We pass groves of beaver tail or elephant tongue cactus, no one knows which. Cave Creek’s a tacky western-style town, replete with Jesus, gifts and cheap hotels. Big Earl’s Greasy Eats is the local fast food.

Hooray America.

Bikers throng the bars.

Barrel cactus morphs.

The restaurant a cacophony. Corny Mexican that offers oblivion in its world-famous margarita.

You can get a 32-ounce bucket to go for 32 dollars.

My mother is a naturally spiritual person, though she has no use for organized religion. As long as you’re a good person, she says, it doesn’t matter what you believe, if you believe anything at all. All the fires are lit.

Over chips and three types of salsa, we speak of things that matter. Of “arrangements “ that will eventually have to be made—not yet!

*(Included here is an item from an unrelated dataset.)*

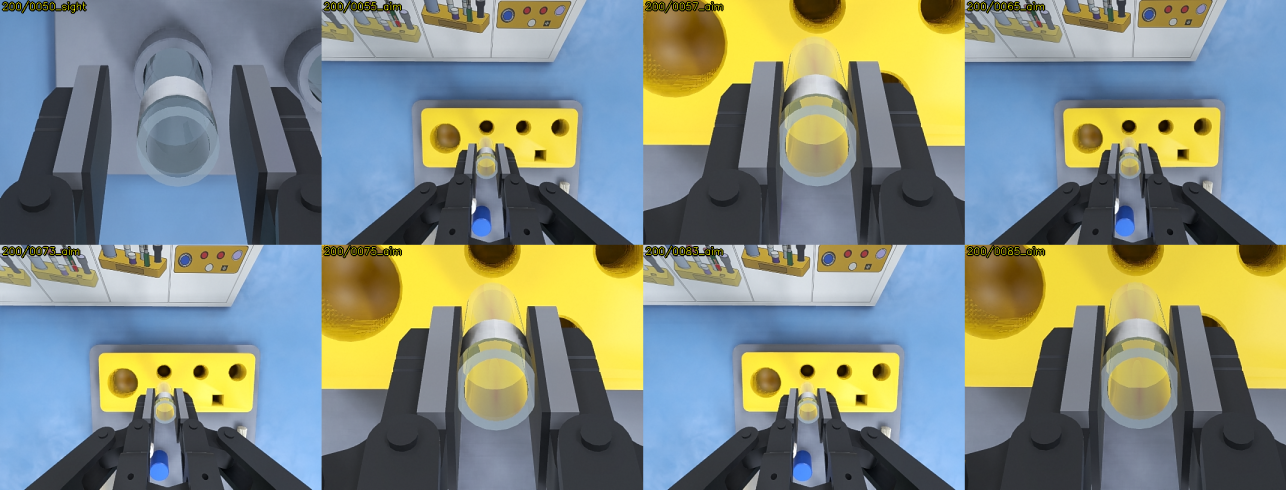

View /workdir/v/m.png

Not every woman has a wall of ornaments gleaned from different cultures, most of which embody spiritual beliefs.

There is a Panamanian toucan and a coming-of-age necklace for Indonesian women. They hang in her lair, in her woman-cave.

One was gifted her recently for her ninetieth year my brother. It’s a Zen chime made by an artist/musician in Memphis, Zen because it is a chime that makes no sound. (I must credit Peter for the best of these pictures.) The Tanzanian headdress for a young woman is especially intricate.

At El Encanto, I dig into my queso guillermo, hot bubbling cheeses blended with yellow chiles, onions and tomatoes, served sizzling at the table, with pico de gallo, limes and corn tortillas. I think about the nothing of the desert, of the flame, of spiritual artifacts, of the ashes that some people want scattered on the desert when they pass. That’s something.